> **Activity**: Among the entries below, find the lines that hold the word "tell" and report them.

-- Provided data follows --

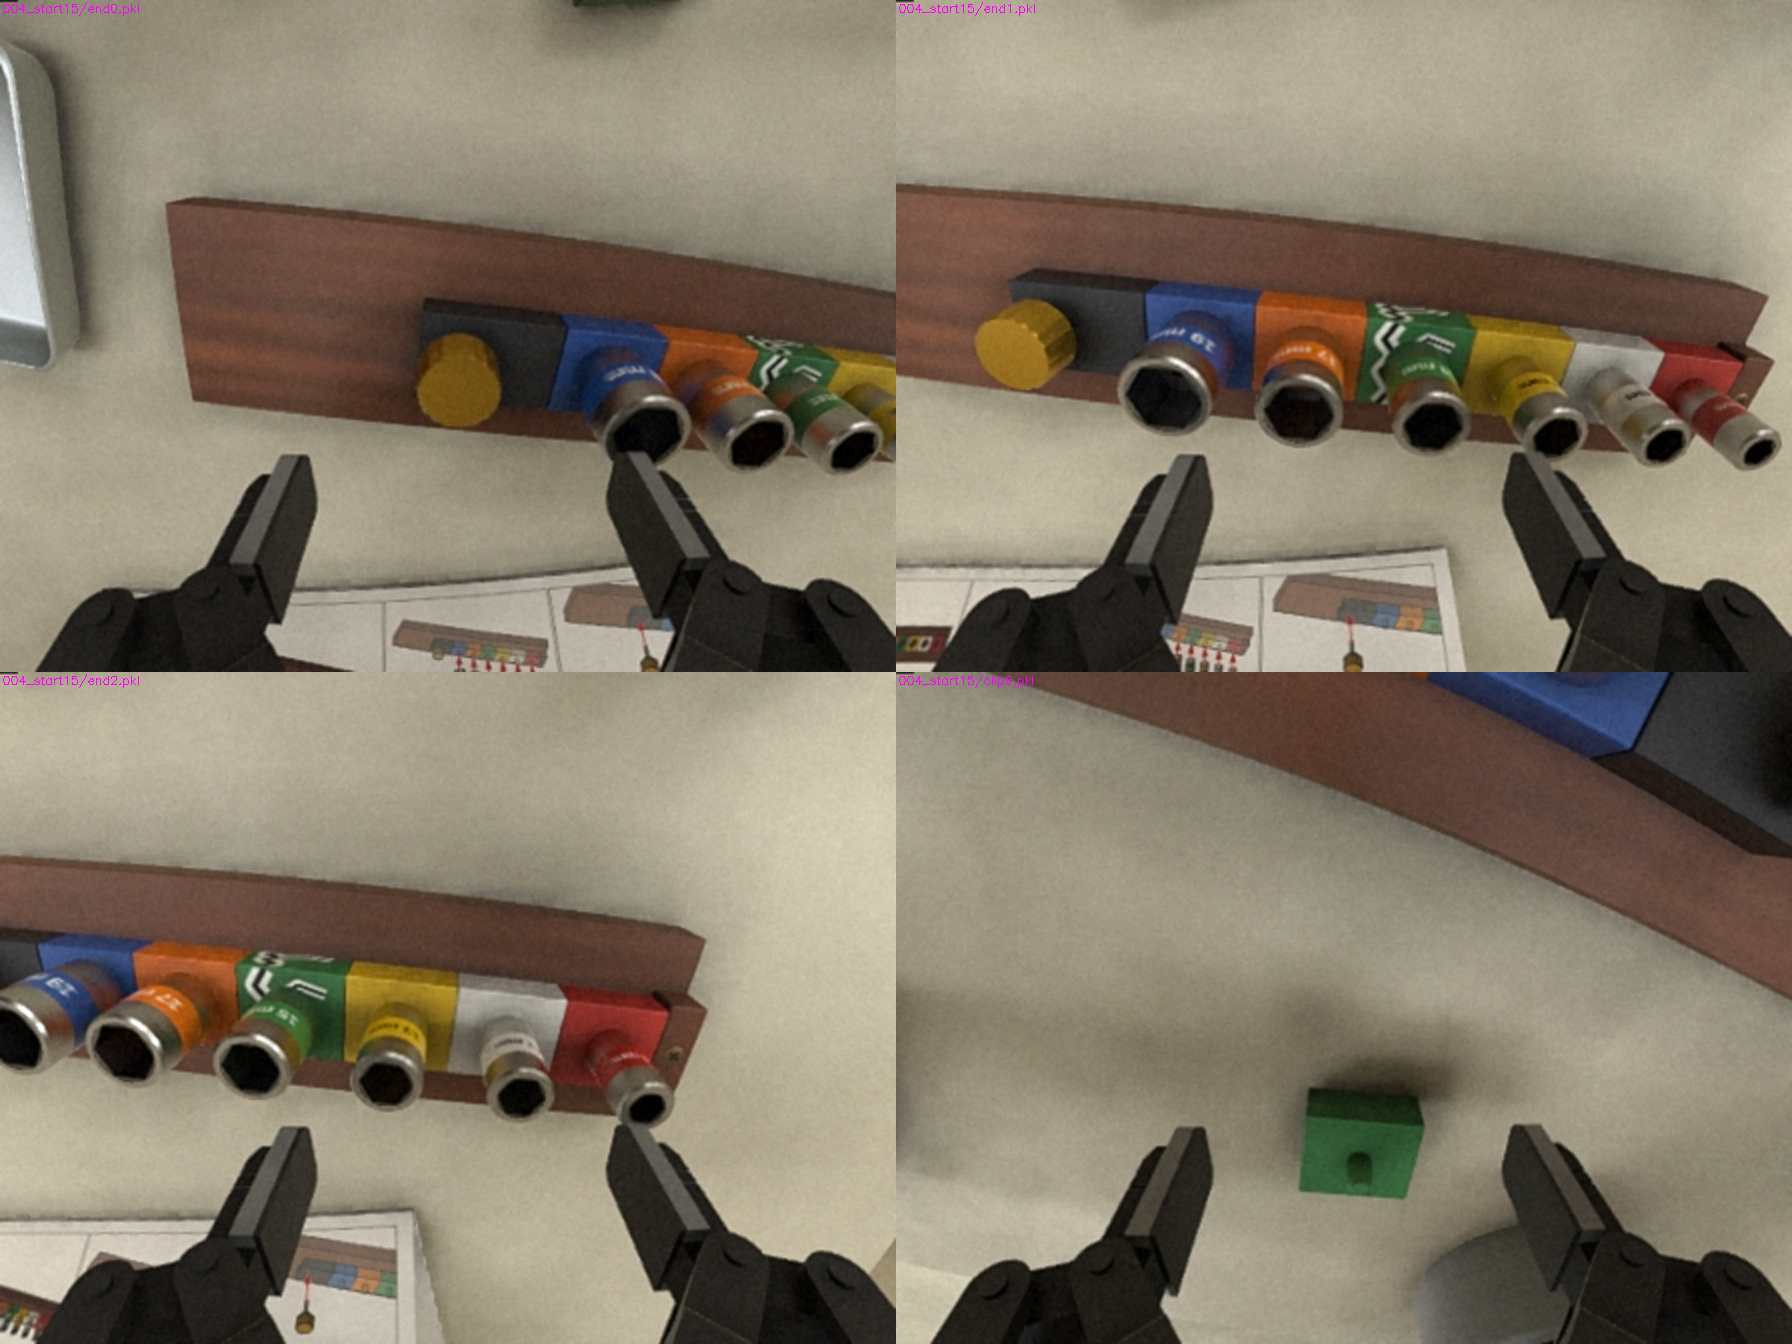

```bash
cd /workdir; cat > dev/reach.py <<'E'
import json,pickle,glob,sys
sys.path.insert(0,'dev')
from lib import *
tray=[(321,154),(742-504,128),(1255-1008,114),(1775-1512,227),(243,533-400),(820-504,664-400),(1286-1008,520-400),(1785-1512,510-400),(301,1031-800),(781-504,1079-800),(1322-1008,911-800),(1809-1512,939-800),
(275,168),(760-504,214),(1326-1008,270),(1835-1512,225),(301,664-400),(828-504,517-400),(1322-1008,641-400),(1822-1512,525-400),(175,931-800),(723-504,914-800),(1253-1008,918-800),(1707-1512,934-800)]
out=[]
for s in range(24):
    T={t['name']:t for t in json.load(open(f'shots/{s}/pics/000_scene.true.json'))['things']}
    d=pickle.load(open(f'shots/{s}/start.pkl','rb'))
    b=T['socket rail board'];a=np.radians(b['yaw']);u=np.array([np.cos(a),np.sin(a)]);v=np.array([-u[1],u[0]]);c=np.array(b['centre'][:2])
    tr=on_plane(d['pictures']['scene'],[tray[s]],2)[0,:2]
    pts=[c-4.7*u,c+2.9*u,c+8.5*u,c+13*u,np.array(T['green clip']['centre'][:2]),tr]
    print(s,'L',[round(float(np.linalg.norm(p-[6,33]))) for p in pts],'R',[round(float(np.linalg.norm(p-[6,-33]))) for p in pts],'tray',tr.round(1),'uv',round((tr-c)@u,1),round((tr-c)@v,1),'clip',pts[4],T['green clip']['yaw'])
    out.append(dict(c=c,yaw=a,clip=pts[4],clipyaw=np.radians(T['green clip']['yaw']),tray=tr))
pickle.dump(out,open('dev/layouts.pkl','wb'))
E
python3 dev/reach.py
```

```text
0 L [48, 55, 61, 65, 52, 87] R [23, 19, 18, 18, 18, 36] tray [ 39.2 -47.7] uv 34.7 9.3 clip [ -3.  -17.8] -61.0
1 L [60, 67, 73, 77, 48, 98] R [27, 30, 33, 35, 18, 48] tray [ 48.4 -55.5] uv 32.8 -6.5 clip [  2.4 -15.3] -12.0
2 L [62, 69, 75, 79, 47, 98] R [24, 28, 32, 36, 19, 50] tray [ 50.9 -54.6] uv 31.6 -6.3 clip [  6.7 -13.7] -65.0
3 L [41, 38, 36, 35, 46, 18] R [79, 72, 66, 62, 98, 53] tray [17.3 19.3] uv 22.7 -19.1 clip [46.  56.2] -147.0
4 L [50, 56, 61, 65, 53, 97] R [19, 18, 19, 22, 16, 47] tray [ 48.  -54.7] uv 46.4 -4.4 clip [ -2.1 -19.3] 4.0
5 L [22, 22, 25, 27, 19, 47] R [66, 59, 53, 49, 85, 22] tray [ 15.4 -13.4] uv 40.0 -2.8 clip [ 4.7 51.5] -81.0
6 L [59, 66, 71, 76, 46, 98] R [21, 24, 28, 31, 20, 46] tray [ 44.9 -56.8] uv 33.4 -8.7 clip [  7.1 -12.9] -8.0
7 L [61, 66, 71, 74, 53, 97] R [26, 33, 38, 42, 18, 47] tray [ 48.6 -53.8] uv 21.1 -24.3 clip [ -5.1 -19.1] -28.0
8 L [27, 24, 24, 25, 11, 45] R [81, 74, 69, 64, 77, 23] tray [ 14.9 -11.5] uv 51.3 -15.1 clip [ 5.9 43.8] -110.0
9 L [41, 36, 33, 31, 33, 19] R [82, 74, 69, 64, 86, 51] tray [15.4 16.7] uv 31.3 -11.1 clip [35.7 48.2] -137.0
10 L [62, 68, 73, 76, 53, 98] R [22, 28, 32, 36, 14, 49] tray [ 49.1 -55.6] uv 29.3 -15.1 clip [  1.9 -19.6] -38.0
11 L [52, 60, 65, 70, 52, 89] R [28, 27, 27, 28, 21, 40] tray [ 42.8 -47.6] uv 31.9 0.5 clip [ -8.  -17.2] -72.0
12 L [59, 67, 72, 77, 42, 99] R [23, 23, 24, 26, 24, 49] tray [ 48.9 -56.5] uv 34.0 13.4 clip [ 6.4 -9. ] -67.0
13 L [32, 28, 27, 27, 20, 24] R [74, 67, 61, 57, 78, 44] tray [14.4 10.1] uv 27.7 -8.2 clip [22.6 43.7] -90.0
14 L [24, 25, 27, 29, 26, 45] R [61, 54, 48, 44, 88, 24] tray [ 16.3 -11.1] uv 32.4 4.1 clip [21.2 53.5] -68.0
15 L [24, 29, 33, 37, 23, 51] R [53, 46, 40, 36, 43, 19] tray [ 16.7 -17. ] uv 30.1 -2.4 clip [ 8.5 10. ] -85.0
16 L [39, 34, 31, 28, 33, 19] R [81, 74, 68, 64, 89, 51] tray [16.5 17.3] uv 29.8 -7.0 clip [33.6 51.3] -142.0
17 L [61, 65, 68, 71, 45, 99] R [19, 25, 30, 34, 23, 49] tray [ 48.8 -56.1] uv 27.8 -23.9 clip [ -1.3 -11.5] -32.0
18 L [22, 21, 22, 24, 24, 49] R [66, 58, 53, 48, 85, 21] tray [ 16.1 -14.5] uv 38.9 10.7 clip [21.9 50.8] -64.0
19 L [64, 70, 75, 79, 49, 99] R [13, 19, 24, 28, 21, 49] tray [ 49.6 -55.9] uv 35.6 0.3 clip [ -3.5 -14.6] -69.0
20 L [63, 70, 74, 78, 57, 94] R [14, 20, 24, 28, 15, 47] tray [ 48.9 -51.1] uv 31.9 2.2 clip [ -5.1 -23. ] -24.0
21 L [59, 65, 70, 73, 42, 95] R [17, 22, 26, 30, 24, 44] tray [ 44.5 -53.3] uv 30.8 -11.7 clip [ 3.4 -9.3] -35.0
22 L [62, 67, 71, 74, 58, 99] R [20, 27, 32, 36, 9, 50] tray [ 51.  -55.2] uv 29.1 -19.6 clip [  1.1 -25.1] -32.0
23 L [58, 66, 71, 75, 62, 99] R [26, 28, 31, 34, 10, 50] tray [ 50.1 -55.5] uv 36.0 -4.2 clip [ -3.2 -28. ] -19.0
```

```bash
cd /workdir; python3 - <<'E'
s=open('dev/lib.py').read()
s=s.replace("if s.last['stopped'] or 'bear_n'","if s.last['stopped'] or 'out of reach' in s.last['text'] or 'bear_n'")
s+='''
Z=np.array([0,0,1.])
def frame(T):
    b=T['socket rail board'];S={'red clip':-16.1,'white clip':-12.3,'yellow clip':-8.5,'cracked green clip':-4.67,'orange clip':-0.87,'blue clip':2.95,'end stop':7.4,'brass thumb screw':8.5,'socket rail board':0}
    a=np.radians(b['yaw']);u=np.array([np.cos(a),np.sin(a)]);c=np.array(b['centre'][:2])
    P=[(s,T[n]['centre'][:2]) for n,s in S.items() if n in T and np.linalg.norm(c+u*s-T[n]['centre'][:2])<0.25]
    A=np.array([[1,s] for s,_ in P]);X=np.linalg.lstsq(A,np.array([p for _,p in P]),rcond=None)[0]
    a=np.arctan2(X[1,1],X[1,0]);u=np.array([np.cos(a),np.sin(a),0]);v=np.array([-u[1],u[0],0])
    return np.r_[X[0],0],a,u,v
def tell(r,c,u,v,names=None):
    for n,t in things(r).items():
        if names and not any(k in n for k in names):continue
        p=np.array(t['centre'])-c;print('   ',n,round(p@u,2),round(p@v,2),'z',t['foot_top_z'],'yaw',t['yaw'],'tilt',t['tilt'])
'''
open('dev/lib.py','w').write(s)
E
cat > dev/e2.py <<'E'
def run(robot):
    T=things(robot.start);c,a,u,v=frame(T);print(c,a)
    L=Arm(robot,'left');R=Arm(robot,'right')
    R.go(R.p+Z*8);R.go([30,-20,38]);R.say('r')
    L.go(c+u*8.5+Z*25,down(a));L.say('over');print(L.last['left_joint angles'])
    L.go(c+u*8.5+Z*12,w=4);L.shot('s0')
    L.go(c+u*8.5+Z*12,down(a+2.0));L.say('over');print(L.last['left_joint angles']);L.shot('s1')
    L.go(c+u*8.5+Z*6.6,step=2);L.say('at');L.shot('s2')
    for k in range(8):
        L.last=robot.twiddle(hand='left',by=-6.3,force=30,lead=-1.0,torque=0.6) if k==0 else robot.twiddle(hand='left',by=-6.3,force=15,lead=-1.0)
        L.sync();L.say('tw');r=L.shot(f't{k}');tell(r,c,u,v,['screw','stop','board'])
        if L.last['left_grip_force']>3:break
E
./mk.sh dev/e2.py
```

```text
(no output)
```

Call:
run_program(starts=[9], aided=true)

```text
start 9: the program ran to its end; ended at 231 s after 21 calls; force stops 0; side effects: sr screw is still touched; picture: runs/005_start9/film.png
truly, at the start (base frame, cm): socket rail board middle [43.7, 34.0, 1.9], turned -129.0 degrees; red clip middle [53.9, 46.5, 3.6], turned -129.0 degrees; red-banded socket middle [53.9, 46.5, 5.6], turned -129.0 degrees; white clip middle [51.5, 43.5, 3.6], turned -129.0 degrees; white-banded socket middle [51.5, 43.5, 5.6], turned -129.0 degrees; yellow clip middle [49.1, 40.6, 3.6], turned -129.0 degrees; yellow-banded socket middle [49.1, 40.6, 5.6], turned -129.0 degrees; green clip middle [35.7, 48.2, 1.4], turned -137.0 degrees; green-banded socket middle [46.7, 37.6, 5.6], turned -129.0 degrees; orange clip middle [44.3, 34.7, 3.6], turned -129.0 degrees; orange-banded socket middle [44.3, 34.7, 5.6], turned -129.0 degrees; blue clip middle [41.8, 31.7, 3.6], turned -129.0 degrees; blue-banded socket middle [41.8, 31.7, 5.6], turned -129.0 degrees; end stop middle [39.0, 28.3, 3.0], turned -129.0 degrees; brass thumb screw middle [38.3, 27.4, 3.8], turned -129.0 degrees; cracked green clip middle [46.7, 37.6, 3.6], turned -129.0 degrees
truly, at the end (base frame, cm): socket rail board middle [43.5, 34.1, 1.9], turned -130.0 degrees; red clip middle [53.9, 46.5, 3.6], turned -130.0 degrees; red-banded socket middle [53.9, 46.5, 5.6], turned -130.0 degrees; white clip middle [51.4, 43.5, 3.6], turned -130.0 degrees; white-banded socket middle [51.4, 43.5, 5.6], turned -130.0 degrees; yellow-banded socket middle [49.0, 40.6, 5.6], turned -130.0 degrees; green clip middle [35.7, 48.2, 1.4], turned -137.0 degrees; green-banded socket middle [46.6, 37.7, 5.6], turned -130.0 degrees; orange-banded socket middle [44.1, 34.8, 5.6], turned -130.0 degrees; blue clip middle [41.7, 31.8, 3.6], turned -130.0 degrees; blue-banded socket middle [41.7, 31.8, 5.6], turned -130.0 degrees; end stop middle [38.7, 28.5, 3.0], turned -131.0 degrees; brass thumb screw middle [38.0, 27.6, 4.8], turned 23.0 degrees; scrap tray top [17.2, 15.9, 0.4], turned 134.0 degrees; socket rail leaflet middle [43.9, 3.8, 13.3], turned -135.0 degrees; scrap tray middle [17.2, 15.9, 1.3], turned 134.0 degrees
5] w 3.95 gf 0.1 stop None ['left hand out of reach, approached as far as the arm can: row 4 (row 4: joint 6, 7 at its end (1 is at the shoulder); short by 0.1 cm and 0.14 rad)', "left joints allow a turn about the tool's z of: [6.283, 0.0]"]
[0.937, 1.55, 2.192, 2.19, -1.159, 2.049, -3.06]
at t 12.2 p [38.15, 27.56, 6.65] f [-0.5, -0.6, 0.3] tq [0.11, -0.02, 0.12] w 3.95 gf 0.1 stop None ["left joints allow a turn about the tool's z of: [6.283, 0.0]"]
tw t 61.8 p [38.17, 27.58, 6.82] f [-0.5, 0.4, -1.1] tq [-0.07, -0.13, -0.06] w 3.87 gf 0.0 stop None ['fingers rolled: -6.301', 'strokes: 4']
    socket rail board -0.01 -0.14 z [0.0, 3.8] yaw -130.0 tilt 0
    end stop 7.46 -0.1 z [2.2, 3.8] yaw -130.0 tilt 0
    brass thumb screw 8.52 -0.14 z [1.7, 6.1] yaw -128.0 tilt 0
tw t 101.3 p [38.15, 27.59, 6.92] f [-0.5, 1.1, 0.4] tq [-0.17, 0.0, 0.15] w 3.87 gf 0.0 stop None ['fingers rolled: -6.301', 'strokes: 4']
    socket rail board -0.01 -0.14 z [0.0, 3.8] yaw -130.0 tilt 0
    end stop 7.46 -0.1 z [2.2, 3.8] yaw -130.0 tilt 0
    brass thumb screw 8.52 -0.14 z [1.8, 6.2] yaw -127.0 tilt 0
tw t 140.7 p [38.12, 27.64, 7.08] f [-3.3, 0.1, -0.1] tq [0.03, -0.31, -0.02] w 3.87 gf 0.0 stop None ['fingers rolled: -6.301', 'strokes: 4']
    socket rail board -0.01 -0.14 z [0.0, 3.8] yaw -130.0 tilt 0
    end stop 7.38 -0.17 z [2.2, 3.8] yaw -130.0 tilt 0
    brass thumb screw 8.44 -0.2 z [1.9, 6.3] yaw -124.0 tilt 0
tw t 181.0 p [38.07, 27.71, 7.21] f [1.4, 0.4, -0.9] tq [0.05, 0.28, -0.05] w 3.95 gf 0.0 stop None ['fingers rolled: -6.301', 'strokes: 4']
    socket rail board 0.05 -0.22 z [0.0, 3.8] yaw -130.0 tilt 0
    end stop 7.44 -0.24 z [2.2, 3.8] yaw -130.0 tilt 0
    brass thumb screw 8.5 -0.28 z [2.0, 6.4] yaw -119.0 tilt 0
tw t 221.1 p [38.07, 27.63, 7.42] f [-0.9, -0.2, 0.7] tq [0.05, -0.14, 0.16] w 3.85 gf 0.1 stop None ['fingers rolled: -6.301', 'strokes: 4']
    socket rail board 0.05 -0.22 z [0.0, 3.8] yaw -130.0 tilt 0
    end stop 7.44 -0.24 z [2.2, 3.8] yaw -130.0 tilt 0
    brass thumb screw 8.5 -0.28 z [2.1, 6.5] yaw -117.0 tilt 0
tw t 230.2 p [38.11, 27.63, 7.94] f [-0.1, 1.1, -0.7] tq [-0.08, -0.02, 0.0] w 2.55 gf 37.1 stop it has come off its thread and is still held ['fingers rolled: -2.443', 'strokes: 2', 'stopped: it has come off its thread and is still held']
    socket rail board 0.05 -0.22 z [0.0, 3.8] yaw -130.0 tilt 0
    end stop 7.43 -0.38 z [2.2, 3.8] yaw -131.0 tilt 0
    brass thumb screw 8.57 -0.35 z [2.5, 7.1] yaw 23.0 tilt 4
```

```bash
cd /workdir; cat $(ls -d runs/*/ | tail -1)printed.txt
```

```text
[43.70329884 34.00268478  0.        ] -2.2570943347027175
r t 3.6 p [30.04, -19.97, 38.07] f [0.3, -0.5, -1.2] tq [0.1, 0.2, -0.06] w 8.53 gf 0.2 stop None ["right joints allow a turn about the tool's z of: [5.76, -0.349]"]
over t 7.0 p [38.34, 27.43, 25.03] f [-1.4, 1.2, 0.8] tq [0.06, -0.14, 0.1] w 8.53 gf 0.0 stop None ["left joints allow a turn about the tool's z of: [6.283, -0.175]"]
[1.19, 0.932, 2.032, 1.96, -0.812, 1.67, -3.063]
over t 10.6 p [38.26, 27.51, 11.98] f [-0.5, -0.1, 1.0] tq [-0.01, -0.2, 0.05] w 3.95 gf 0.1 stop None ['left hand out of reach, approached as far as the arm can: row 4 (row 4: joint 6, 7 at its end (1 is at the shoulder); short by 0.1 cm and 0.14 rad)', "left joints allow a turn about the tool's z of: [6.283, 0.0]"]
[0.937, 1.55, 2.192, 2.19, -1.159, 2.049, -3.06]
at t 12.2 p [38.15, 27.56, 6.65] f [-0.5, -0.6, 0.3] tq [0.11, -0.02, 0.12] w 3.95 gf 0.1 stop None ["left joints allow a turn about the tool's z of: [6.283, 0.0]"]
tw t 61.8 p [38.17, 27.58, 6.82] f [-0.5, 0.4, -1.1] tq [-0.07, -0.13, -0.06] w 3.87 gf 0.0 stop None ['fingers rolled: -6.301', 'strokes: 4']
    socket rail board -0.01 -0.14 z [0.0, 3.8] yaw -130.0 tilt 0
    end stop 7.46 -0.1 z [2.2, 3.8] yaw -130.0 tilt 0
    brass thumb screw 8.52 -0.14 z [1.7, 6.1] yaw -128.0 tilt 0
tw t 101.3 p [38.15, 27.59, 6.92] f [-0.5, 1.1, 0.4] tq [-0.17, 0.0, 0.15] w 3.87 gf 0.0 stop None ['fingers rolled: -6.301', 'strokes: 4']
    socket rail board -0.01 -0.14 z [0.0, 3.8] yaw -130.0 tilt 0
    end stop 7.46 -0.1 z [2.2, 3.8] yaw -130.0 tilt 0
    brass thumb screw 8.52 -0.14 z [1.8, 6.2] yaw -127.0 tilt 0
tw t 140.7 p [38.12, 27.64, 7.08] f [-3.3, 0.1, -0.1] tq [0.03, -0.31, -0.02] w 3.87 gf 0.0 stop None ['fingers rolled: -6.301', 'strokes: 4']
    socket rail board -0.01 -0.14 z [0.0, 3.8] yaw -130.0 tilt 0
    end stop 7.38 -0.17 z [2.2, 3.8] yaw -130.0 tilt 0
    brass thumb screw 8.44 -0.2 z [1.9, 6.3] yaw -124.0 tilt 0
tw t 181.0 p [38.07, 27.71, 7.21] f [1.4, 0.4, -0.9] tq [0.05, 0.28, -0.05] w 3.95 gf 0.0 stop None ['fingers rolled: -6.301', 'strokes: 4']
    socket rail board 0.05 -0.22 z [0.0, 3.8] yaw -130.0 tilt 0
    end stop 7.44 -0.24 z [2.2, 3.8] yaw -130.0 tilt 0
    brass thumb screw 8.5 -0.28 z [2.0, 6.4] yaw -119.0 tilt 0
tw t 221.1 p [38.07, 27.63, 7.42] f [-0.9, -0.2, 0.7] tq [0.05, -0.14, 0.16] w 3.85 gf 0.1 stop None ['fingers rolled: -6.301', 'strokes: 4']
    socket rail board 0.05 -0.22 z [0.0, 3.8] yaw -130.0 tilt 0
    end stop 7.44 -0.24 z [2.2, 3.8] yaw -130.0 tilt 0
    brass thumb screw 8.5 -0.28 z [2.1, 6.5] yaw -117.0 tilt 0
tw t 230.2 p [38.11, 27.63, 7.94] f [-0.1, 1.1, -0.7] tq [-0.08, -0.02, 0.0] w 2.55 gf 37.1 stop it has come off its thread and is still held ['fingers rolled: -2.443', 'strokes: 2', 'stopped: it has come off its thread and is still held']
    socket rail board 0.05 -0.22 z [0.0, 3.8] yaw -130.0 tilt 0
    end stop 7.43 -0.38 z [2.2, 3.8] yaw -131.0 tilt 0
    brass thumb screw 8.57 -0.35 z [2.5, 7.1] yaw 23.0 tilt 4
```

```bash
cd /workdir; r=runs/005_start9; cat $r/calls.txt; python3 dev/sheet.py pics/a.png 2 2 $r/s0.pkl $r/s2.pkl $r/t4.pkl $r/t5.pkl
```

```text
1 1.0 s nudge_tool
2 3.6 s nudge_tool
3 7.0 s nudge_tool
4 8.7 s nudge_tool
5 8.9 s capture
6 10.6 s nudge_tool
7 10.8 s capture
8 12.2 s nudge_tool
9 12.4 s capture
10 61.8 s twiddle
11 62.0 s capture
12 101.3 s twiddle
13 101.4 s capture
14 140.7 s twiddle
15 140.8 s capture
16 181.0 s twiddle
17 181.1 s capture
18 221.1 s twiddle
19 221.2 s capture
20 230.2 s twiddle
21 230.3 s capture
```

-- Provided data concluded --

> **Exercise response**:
def tell(r,c,u,v,names=None):
        L.sync();L.say('tw');r=L.shot(f't{k}');tell(r,c,u,v,['screw','stop','board'])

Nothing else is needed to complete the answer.